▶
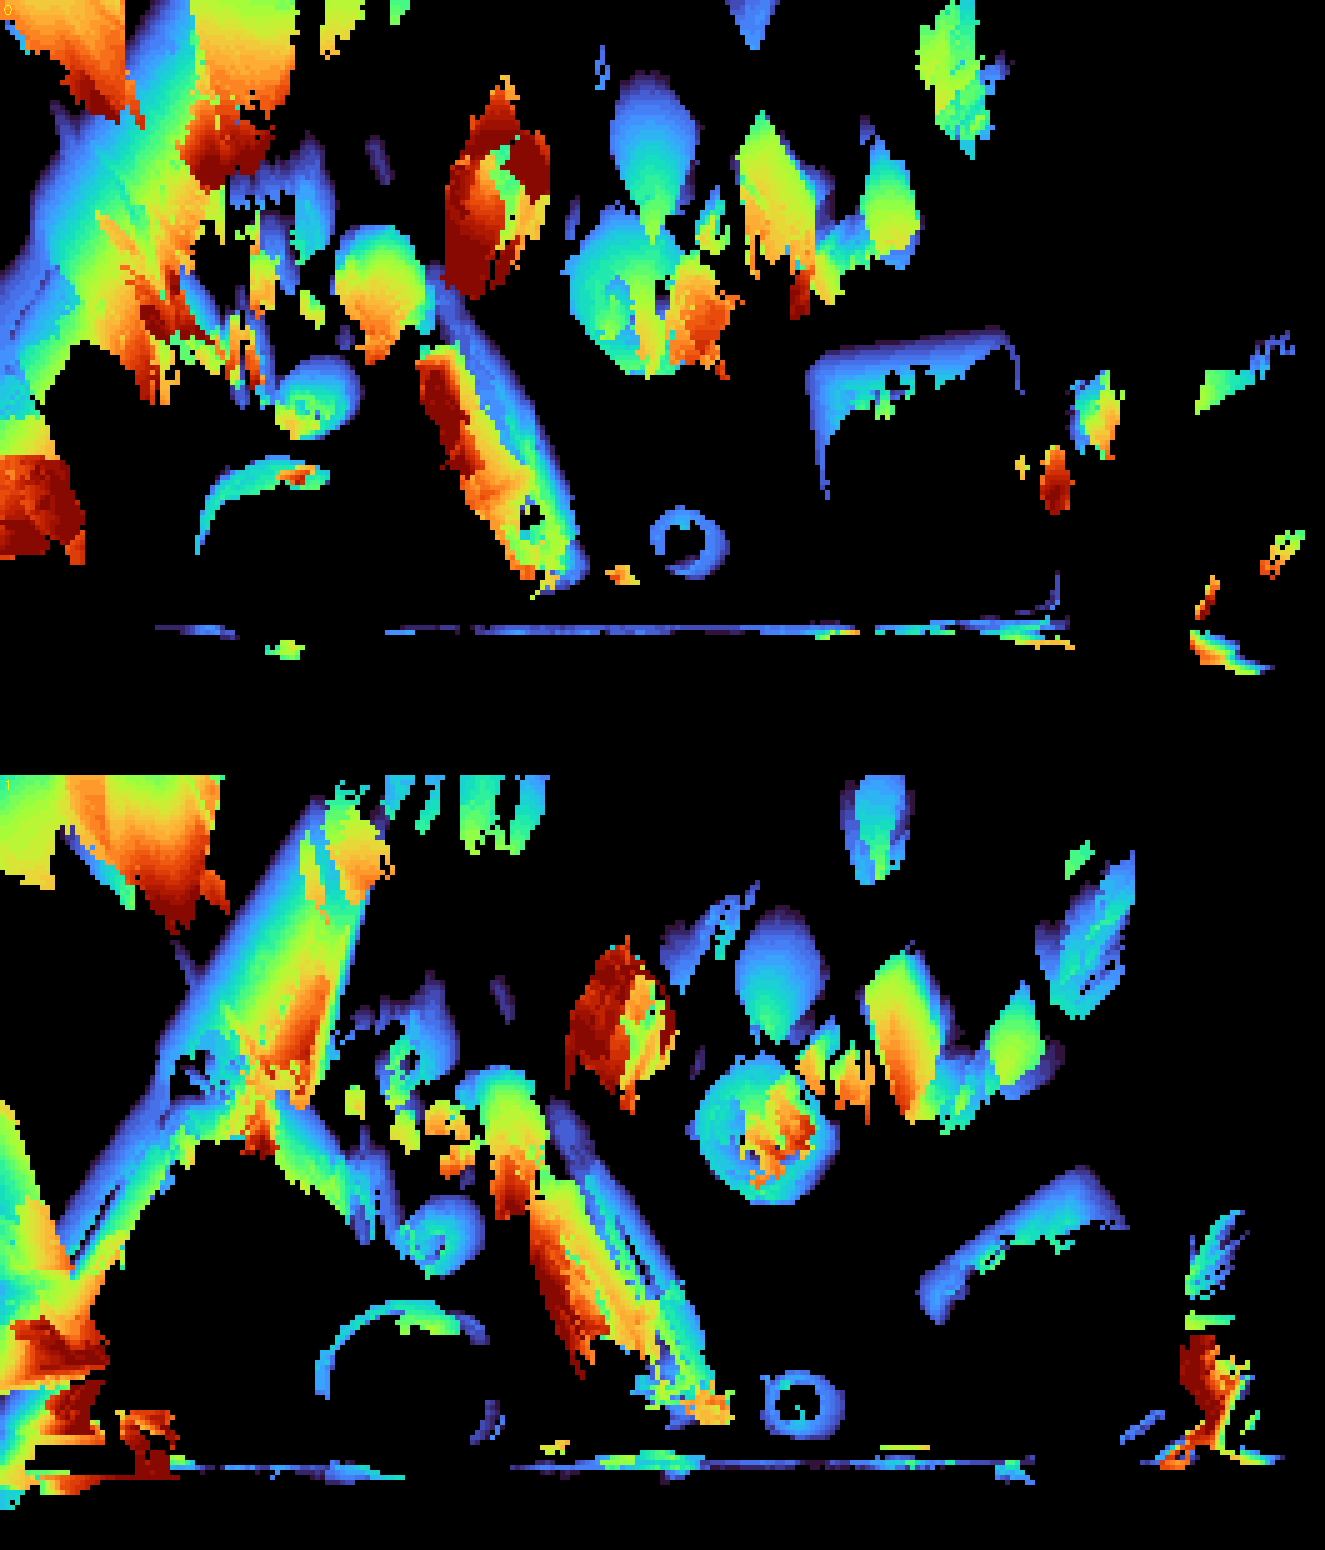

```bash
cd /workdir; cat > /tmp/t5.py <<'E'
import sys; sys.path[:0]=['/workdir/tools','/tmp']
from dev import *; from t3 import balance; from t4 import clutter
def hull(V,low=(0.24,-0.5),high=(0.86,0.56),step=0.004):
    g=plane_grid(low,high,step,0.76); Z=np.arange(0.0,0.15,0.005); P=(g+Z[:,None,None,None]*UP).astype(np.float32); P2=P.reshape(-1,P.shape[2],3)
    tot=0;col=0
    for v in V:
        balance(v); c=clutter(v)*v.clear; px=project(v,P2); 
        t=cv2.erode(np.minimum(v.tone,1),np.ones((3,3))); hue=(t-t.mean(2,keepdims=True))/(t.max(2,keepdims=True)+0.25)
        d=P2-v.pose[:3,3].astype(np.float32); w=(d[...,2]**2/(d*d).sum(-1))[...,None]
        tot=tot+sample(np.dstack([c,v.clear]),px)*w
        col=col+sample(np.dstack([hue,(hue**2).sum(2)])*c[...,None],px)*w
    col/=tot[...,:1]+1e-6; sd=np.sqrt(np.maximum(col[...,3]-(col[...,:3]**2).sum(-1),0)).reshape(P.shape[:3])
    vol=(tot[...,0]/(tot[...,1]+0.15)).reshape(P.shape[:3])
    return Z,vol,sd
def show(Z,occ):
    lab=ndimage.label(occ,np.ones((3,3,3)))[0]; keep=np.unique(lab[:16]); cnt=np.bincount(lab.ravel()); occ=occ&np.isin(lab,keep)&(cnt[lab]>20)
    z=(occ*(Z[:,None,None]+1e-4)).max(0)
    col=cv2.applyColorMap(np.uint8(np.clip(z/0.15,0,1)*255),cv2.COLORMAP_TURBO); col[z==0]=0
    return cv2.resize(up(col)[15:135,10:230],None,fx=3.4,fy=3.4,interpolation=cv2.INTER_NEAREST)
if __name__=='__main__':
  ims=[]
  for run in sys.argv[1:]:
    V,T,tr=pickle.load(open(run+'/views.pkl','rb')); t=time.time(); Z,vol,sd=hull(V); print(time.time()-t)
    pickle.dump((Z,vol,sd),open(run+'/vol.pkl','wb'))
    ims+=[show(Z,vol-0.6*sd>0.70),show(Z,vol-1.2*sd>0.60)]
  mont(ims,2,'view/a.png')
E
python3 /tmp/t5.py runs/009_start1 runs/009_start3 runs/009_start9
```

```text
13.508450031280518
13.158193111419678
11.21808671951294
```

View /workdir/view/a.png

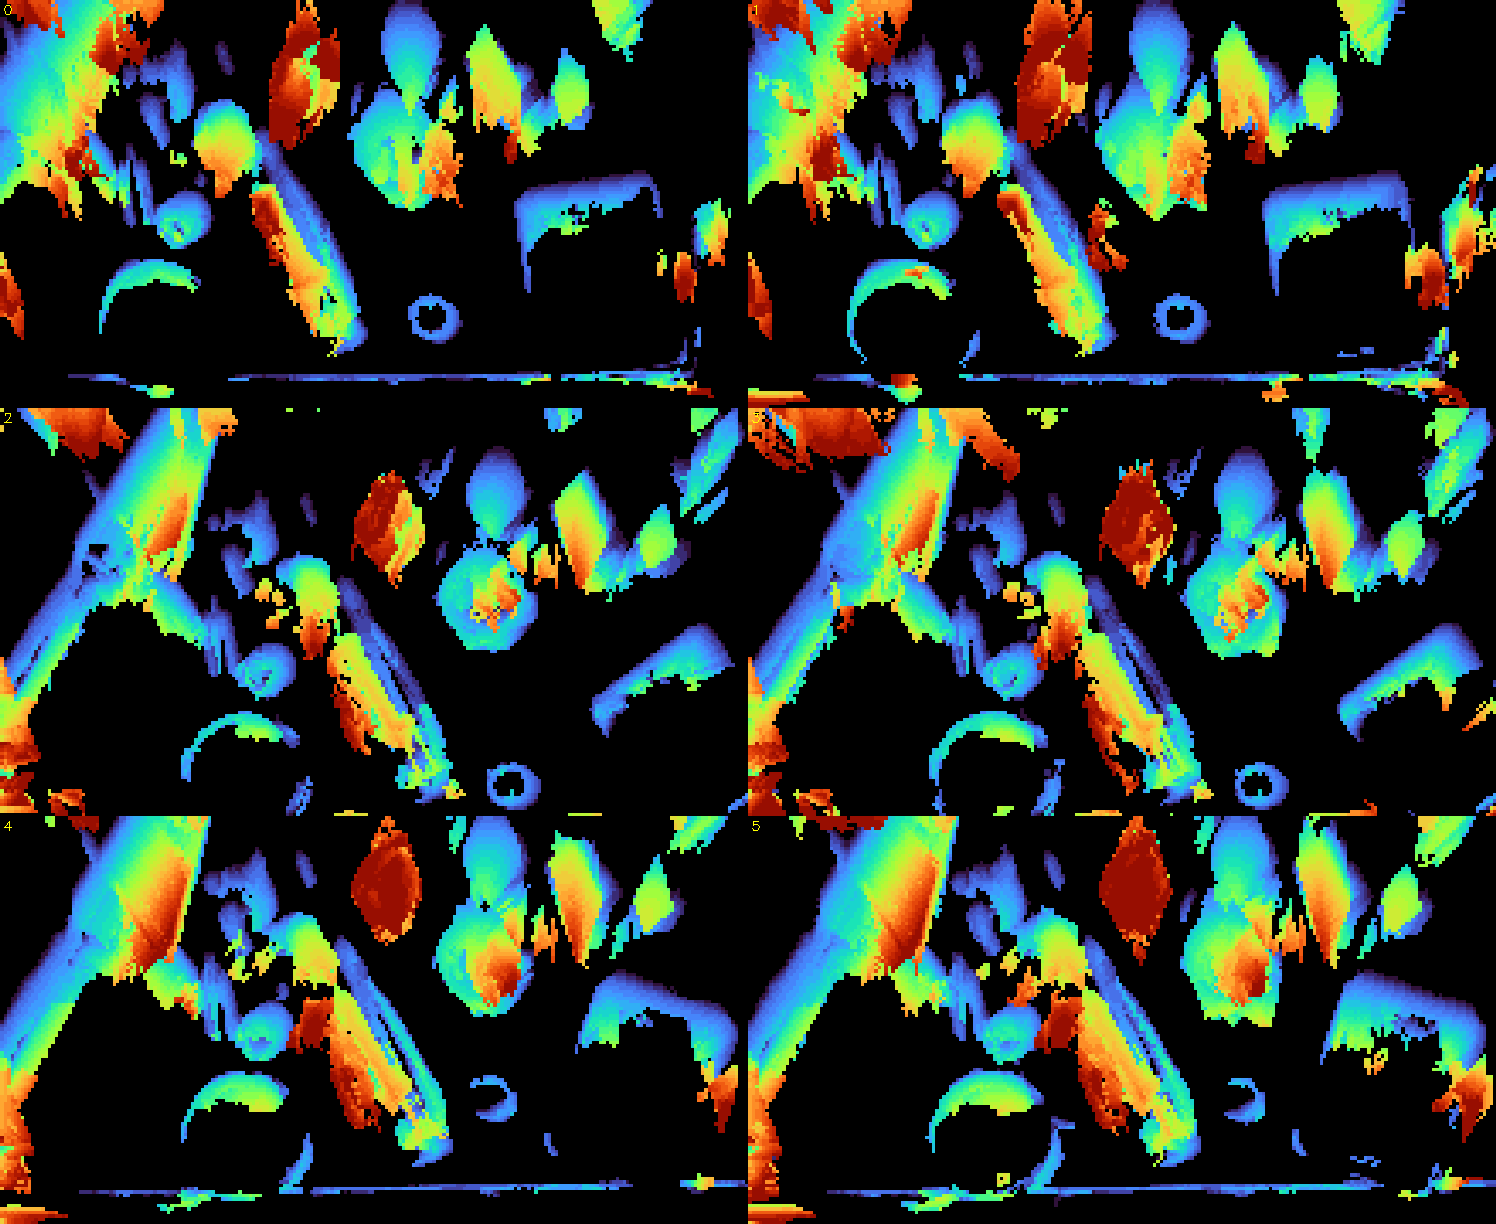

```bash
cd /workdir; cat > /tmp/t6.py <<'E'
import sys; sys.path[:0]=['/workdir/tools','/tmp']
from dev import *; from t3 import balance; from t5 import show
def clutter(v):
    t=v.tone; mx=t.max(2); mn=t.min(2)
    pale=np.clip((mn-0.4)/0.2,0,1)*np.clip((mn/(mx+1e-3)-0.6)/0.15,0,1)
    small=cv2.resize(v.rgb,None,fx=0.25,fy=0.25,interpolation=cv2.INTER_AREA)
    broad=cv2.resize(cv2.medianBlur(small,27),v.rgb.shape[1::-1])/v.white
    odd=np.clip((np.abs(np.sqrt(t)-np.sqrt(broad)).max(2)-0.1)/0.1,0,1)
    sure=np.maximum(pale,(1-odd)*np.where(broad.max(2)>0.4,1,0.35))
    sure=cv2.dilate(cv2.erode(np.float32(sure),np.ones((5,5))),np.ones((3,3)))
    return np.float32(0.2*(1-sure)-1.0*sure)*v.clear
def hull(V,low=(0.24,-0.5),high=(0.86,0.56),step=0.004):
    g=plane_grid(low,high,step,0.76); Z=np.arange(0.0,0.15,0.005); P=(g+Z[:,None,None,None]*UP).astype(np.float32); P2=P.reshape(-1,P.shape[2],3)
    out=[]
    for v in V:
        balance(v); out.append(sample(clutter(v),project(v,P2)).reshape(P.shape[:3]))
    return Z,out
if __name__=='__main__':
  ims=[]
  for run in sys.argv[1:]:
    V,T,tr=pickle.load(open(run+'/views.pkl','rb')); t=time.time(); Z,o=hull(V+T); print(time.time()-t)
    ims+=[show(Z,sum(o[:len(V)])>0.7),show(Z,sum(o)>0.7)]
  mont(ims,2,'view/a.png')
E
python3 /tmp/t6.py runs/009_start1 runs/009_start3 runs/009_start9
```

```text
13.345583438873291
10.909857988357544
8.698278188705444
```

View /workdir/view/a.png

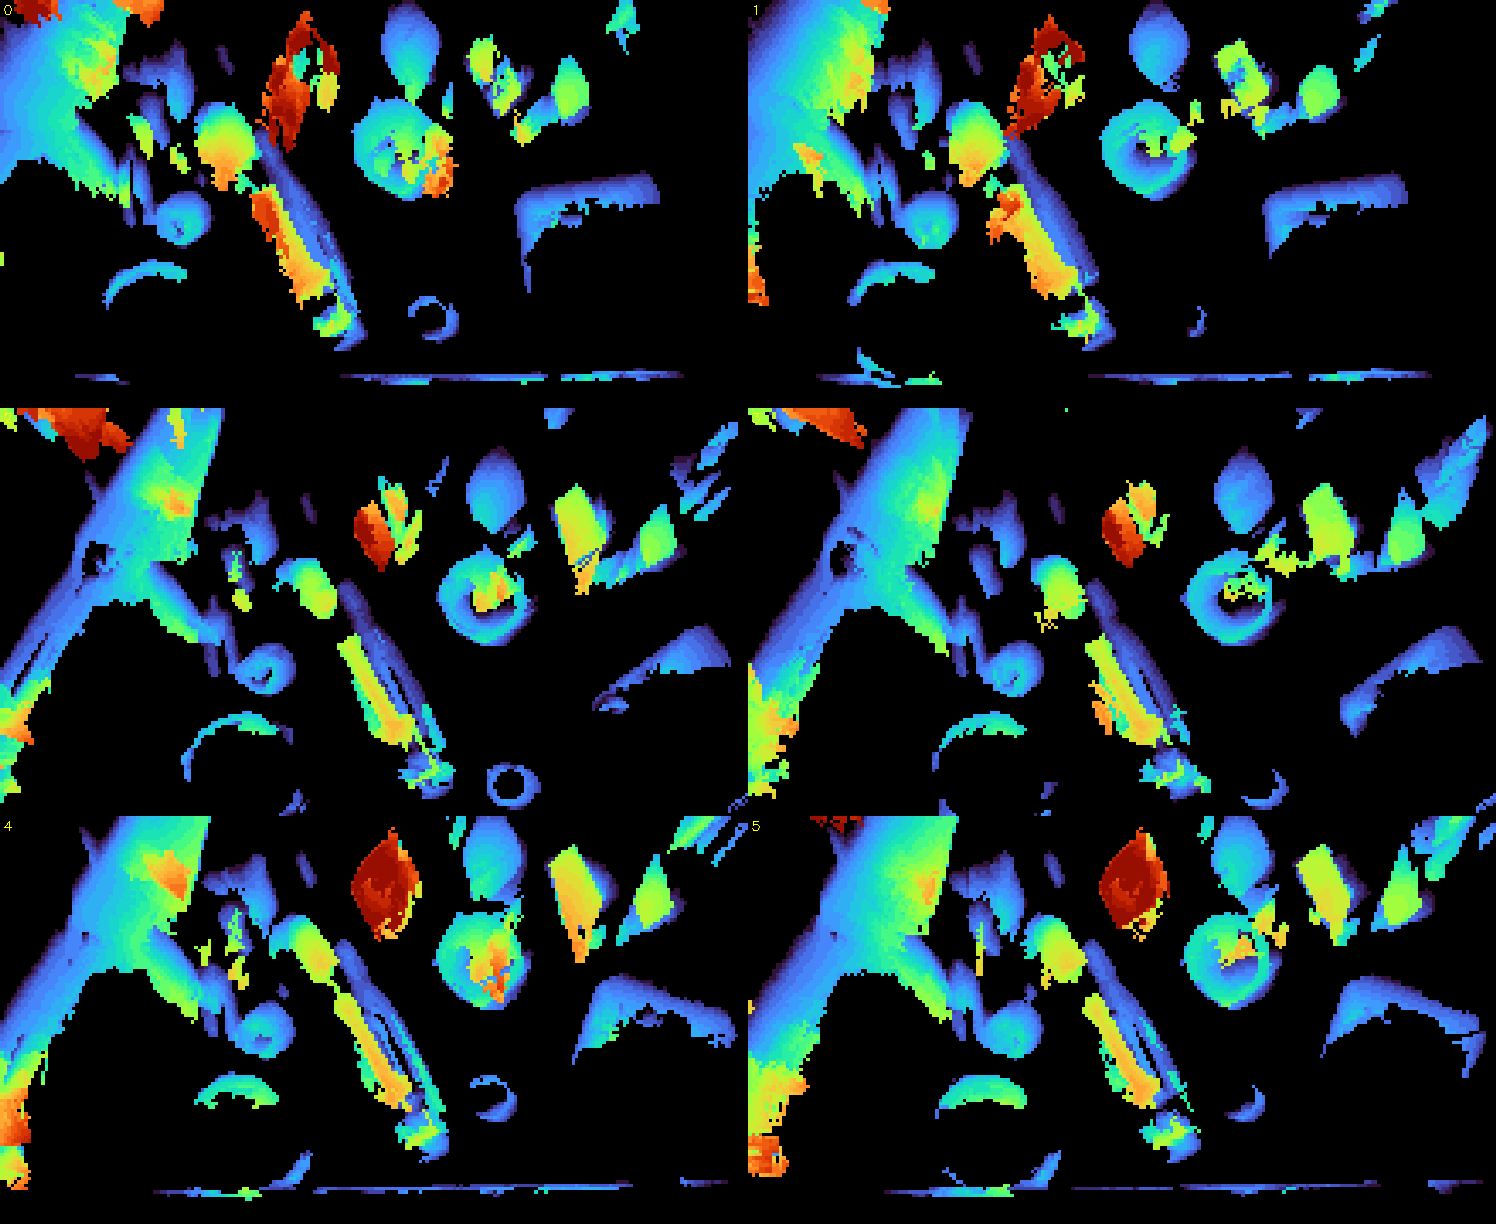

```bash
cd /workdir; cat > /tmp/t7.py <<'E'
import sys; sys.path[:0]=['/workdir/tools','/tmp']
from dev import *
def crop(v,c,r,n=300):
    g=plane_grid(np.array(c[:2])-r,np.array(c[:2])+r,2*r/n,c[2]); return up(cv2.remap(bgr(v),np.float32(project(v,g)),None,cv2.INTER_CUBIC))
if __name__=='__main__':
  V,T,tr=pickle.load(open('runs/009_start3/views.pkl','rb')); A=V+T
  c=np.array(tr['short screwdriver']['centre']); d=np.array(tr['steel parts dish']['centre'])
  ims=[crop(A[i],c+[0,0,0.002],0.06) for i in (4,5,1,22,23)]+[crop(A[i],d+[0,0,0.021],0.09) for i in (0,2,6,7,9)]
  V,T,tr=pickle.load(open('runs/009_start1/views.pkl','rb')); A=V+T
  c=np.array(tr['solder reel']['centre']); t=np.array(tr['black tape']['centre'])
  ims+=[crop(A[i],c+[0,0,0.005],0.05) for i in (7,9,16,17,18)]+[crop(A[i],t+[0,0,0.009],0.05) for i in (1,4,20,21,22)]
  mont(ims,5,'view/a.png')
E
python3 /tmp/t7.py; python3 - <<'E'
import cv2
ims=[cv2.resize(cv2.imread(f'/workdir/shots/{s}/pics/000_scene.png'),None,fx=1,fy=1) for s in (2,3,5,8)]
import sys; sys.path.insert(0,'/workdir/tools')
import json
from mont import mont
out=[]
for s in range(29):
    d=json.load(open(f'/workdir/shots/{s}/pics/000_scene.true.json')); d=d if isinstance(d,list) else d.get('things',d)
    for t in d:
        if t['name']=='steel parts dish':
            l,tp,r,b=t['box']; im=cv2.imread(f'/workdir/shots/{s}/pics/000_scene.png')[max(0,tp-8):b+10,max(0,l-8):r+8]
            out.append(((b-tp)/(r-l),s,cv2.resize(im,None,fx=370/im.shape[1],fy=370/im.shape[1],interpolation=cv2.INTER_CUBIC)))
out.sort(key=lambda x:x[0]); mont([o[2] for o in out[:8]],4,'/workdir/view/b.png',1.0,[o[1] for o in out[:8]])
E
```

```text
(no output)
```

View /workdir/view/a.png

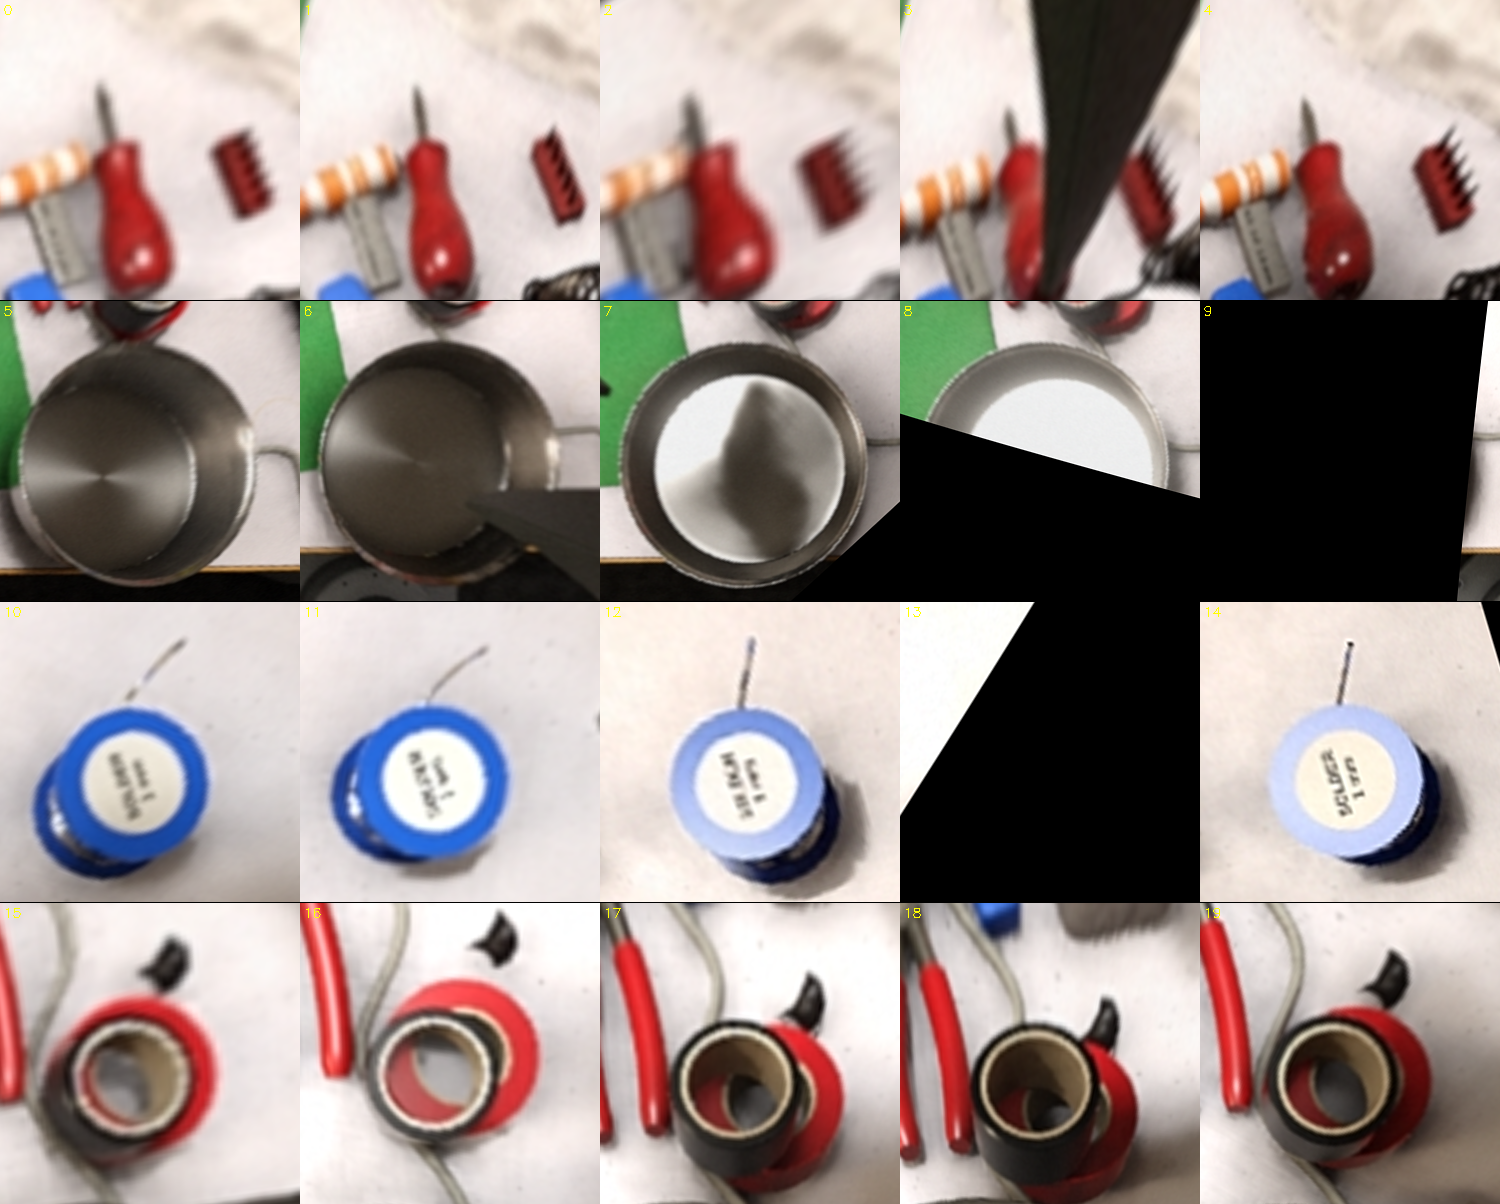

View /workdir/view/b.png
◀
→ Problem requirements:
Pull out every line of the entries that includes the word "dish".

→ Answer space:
  c=np.array(tr['short screwdriver']['centre']); d=np.array(tr['steel parts dish']['centre'])
        if t['name']=='steel parts dish':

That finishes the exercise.